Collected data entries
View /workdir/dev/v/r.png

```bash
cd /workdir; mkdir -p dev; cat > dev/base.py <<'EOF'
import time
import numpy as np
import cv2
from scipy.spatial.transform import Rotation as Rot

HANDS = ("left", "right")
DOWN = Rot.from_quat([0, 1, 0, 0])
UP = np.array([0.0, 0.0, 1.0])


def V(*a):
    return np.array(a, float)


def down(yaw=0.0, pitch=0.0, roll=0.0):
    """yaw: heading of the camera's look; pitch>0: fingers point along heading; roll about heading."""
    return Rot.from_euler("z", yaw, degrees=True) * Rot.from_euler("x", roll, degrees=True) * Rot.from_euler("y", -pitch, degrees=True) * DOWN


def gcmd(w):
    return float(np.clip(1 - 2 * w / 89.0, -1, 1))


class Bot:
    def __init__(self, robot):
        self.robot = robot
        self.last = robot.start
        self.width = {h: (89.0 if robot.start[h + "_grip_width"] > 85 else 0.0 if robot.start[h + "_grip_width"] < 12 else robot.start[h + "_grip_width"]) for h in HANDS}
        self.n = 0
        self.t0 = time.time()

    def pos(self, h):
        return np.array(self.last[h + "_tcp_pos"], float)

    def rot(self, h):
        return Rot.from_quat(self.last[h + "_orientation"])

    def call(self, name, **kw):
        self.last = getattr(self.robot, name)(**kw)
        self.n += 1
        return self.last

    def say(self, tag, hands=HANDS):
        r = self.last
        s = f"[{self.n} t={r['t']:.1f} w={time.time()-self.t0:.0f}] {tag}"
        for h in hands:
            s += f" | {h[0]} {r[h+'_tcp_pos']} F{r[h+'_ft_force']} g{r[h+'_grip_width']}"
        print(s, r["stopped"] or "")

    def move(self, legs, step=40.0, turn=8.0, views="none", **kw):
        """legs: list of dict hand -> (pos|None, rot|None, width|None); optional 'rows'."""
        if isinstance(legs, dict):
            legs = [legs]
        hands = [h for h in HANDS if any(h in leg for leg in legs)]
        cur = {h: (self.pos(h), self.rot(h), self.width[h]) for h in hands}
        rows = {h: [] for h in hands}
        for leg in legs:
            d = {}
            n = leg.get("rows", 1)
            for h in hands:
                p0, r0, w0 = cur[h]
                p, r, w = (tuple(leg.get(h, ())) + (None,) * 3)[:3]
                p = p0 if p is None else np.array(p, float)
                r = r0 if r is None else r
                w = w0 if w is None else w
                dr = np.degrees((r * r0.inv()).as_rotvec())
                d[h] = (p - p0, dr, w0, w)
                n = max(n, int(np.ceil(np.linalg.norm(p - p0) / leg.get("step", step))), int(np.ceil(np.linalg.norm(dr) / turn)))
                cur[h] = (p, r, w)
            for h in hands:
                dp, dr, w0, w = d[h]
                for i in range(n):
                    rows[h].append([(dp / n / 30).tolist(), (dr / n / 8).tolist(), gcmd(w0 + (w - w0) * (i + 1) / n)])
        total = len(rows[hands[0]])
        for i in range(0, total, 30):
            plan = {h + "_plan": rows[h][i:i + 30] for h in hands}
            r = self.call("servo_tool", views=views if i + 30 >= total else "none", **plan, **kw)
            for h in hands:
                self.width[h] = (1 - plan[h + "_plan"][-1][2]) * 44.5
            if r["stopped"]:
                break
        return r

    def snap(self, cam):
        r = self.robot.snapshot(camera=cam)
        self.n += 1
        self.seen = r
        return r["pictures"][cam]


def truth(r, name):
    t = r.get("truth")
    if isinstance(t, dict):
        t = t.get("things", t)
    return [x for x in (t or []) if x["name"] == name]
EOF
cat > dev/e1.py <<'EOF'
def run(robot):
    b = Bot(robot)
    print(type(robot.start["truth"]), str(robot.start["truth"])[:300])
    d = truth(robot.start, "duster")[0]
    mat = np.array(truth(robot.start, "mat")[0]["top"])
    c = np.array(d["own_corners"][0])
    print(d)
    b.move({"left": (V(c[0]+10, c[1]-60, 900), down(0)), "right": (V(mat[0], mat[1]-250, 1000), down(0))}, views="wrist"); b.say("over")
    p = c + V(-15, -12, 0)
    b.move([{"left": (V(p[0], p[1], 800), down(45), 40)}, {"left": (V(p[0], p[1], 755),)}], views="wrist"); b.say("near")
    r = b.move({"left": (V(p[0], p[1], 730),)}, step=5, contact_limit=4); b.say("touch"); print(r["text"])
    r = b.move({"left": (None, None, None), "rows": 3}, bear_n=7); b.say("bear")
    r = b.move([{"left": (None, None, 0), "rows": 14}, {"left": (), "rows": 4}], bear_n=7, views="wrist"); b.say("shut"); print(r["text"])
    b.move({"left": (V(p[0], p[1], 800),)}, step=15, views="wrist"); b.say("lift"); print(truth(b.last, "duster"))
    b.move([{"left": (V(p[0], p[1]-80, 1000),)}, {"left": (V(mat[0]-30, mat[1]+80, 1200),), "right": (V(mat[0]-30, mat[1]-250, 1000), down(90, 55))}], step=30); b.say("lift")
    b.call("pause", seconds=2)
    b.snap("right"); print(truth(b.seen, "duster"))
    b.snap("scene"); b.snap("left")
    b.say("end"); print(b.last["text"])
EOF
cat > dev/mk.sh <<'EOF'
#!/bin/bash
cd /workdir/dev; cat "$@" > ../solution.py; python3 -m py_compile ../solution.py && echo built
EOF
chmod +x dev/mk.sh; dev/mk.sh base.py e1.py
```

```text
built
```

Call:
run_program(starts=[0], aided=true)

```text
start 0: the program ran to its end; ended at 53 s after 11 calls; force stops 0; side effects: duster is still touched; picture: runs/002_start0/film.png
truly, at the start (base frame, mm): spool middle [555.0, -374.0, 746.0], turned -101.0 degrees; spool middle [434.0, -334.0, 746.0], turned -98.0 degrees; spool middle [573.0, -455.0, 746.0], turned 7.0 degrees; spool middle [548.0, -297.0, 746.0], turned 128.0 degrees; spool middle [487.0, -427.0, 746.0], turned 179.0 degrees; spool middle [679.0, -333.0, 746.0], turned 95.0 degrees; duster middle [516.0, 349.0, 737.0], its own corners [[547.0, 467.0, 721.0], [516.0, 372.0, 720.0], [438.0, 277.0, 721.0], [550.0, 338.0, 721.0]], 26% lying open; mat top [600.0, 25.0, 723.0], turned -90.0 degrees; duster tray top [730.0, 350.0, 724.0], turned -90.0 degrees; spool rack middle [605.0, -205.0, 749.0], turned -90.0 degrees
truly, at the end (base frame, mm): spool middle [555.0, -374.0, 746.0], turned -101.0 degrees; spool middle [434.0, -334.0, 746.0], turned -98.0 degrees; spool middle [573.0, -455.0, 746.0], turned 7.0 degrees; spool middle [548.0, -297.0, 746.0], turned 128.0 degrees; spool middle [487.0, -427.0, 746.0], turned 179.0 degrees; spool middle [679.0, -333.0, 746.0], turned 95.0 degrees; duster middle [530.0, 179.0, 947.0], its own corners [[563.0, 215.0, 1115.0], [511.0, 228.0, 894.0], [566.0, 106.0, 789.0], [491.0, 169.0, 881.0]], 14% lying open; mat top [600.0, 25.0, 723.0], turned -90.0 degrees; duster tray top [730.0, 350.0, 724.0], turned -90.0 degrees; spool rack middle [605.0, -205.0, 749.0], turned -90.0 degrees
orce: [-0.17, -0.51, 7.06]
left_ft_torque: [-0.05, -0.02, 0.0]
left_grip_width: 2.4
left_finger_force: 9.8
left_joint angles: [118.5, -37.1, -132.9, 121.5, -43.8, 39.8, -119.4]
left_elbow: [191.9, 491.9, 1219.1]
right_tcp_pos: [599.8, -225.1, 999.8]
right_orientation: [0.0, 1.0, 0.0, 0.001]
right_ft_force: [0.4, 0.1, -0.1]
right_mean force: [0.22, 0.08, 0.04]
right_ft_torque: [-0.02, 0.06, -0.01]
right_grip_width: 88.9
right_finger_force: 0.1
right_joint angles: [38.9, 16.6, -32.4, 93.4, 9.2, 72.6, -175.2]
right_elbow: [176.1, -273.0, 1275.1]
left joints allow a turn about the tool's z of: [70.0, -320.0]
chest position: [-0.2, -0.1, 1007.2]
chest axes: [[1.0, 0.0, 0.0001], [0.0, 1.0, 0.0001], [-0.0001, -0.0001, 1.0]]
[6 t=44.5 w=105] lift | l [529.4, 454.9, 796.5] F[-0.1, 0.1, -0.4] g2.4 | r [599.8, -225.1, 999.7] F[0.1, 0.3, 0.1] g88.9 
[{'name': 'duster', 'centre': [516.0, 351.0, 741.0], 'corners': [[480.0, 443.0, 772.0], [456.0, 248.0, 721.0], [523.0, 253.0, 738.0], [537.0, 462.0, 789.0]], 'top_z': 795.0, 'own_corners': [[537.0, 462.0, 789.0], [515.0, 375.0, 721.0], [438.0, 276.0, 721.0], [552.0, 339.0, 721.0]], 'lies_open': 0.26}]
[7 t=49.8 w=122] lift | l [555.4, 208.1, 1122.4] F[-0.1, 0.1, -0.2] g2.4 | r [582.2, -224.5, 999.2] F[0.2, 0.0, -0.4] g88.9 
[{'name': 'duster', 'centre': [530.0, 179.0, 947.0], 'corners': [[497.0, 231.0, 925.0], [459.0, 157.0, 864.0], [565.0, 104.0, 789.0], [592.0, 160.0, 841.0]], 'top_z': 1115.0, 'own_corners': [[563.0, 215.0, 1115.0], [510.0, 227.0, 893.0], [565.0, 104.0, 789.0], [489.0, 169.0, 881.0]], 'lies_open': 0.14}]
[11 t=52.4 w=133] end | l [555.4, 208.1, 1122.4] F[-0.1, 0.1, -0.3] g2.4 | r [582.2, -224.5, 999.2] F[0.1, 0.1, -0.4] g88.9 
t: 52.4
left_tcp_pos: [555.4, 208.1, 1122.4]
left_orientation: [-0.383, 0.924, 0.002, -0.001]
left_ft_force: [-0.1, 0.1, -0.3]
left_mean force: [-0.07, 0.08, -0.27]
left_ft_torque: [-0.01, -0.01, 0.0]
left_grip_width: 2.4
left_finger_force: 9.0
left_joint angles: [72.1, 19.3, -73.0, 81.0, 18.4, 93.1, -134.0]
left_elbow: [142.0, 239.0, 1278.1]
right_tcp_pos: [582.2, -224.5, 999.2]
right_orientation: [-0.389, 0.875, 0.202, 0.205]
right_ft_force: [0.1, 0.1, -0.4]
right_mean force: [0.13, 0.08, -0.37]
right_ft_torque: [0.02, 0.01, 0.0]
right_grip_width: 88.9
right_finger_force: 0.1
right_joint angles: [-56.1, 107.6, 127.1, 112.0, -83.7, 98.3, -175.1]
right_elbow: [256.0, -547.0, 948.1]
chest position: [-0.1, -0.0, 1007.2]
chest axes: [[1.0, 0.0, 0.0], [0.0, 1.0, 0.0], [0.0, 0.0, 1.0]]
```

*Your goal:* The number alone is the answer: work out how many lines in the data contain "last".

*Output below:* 8